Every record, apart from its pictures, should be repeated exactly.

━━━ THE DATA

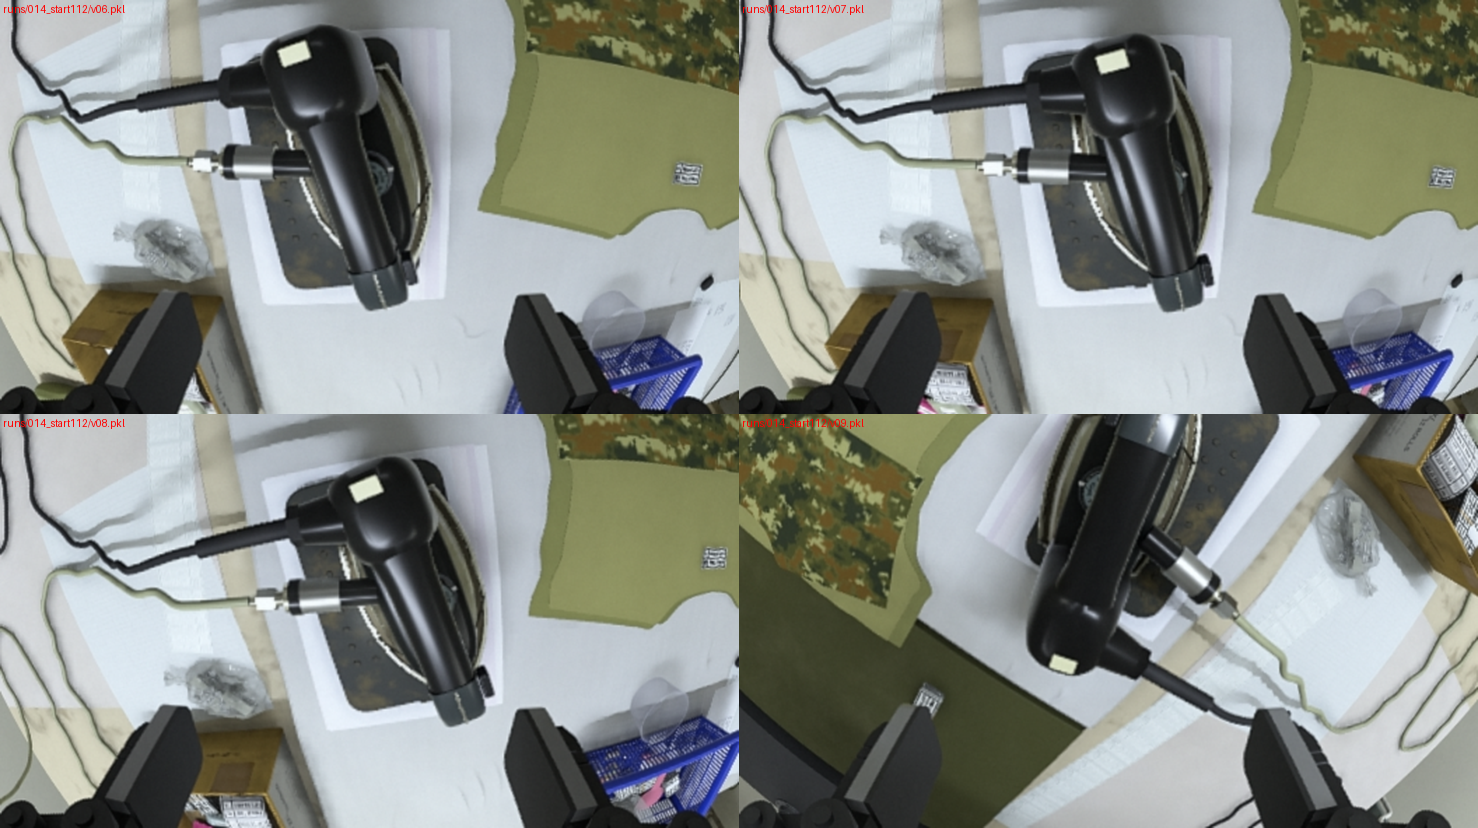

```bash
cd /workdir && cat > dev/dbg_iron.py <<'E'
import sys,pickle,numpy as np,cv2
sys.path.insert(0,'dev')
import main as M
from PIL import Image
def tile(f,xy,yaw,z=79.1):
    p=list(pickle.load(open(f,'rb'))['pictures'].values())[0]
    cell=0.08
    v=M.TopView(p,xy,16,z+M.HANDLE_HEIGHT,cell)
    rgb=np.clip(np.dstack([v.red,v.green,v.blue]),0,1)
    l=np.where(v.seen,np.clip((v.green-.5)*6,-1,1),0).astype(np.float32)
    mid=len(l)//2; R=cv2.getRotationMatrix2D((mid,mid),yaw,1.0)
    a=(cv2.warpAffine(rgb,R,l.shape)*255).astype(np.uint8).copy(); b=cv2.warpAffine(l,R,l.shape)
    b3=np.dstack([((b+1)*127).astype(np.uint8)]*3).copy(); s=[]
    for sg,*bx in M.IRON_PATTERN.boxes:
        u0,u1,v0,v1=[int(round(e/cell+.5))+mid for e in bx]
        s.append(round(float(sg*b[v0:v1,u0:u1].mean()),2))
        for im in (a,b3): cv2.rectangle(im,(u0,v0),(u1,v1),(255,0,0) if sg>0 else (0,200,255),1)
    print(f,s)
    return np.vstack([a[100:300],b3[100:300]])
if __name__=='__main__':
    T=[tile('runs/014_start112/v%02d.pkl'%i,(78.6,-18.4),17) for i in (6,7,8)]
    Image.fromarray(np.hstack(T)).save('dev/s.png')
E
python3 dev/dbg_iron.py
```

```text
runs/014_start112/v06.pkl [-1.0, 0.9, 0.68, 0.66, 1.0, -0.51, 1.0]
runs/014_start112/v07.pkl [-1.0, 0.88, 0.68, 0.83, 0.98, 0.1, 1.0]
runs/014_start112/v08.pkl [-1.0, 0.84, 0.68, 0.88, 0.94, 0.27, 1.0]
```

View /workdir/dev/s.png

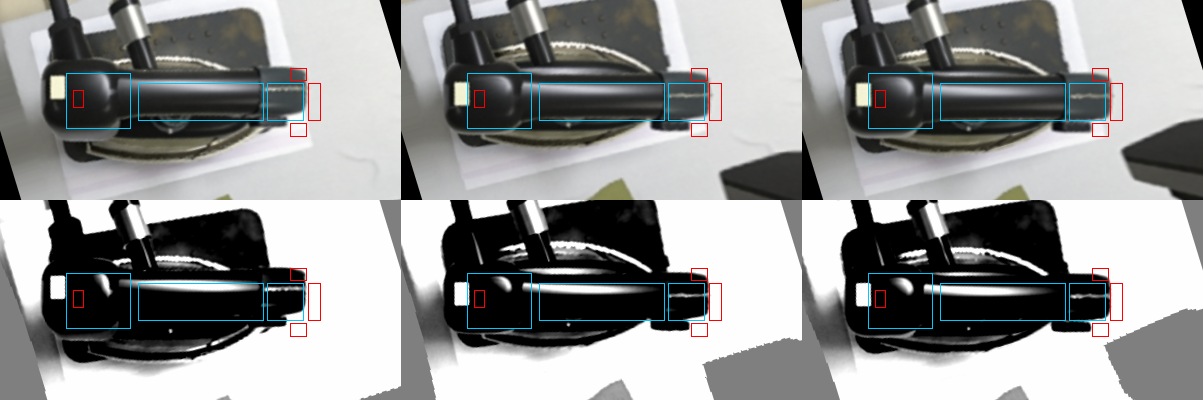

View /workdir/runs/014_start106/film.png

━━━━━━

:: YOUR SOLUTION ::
```bash
cd /workdir && cat > dev/dbg_iron.py <<'E'
import sys,pickle,numpy as np,cv2
sys.path.insert(0,'dev')
import main as M
from PIL import Image
def tile(f,xy,yaw,z=79.1):
    p=list(pickle.load(open(f,'rb'))['pictures'].values())[0]
    cell=0.08
    v=M.TopView(p,xy,16,z+M.HANDLE_HEIGHT,cell)
    rgb=np.clip(np.dstack([v.red,v.green,v.blue]),0,1)
    l=np.where(v.seen,np.clip((v.green-.5)*6,-1,1),0).astype(np.float32)
    mid=len(l)//2; R=cv2.getRotationMatrix2D((mid,mid),yaw,1.0)
    a=(cv2.warpAffine(rgb,R,l.shape)*255).astype(np.uint8).copy(); b=cv2.warpAffine(l,R,l.shape)
    b3=np.dstack([((b+1)*127).astype(np.uint8)]*3).copy(); s=[]
    for sg,*bx in M.IRON_PATTERN.boxes:
        u0,u1,v0,v1=[int(round(e/cell+.5))+mid for e in bx]
        s.append(round(float(sg*b[v0:v1,u0:u1].mean()),2))
        for im in (a,b3): cv2.rectangle(im,(u0,v0),(u1,v1),(255,0,0) if sg>0 else (0,200,255),1)
    print(f,s)
    return np.vstack([a[100:300],b3[100:300]])
if __name__=='__main__':
    T=[tile('runs/014_start112/v%02d.pkl'%i,(78.6,-18.4),17) for i in (6,7,8)]
    Image.fromarray(np.hstack(T)).save('dev/s.png')
E
python3 dev/dbg_iron.py
```

```text
runs/014_start112/v06.pkl [-1.0, 0.9, 0.68, 0.66, 1.0, -0.51, 1.0]
runs/014_start112/v07.pkl [-1.0, 0.88, 0.68, 0.83, 0.98, 0.1, 1.0]
runs/014_start112/v08.pkl [-1.0, 0.84, 0.68, 0.88, 0.94, 0.27, 1.0]
```

View /workdir/dev/s.png


View /workdir/runs/014_start106/film.png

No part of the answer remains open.